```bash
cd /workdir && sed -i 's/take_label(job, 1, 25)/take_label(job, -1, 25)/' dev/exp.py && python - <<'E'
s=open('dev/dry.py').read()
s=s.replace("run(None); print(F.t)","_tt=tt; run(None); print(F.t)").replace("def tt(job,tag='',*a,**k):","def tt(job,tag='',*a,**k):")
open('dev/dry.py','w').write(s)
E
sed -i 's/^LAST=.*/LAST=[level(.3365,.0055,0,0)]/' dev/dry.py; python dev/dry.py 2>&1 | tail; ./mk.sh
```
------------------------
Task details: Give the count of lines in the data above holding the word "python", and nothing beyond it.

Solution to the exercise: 2